Jermaine wanted to tell him that he was the whole world to her, but, sitting there as naked as the day she was born, she was suddenly overwhelmed by shyness.
She realised that Lukas had seen her shyness when, 'Come here,' he breathed, and took her gently into his arms and held her, her breasts pressed against his hair roughened naked chest. Then, gently, he put her from him. That wasn't such a great idea,' he admitted with a crooked kind of grin. And holding her firmly by her upper arms, he admitted, 'Being with you here, like this, is just too much, sweetheart. I'm having trouble thinking straight.' Determinedly he moved away from her, and, when all Jermaine wanted to do was to lie with him through the night, he said, 'If you care anything for me, my love, meet me tomorrow—away from this room...' He paused, then
smiled. 'I'll wait for you on our bench. Do you know where I mean?'
'By the bridge, the brook?' she answered huskily.
'Nine sharp,' he said, then changed his mind. 'No, I can't wait that long. Eight-thirty?'
Jermaine desperately wanted to say 'eight,' but her heart was pounding wildly and—was Lukas saying he cared about her?—she wasn't thinking very straight herself. 'Half past eight,' she agreed.

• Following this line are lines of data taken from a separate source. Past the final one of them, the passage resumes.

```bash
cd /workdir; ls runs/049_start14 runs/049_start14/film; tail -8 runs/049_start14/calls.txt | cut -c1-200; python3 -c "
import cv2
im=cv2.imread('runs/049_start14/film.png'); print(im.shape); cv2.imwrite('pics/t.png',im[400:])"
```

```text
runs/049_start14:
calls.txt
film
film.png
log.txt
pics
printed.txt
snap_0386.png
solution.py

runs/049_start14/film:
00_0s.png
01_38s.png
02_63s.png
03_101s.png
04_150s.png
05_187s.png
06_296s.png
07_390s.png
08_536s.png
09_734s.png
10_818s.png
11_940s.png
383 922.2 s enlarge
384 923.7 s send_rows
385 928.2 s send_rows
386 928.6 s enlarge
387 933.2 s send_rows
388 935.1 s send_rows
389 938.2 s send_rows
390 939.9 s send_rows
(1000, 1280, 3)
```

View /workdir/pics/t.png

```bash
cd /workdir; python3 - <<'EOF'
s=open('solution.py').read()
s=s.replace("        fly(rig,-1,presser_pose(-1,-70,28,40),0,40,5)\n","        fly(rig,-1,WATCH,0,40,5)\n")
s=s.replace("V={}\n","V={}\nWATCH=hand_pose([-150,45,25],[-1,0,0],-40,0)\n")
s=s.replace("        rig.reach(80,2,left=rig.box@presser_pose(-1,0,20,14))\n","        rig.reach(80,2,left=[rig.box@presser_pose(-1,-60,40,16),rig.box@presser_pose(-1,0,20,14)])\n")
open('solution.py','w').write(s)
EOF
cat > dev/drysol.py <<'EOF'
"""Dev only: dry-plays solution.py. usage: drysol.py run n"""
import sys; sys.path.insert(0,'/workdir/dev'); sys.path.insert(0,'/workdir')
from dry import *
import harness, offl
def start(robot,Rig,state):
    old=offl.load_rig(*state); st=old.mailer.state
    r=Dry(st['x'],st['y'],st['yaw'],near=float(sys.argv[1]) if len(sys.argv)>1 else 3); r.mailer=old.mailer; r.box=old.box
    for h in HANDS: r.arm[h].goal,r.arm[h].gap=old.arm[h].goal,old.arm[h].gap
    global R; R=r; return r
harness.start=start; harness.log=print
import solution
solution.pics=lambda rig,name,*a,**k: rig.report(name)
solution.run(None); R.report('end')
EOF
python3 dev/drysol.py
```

'Oh, my darling,' he groaned, every bit as if he had gleaned from her agreement to meet him that care she did. 'I'm going,' he said firmly. 'While I still can.' He looked at her, and Jermaine folded her arms defensively in front of her bare breasts. 'You're absolutely exquisite,' he said softly, quickly kissed her— and was gone.
CHAPTER NINE
Jermaine barely slept that night. Yet even awake she felt as if she was dreaming. 'Our bench' Lukas had said. Their bench. If she was dreaming, what a wonderful, wonderful dream it was.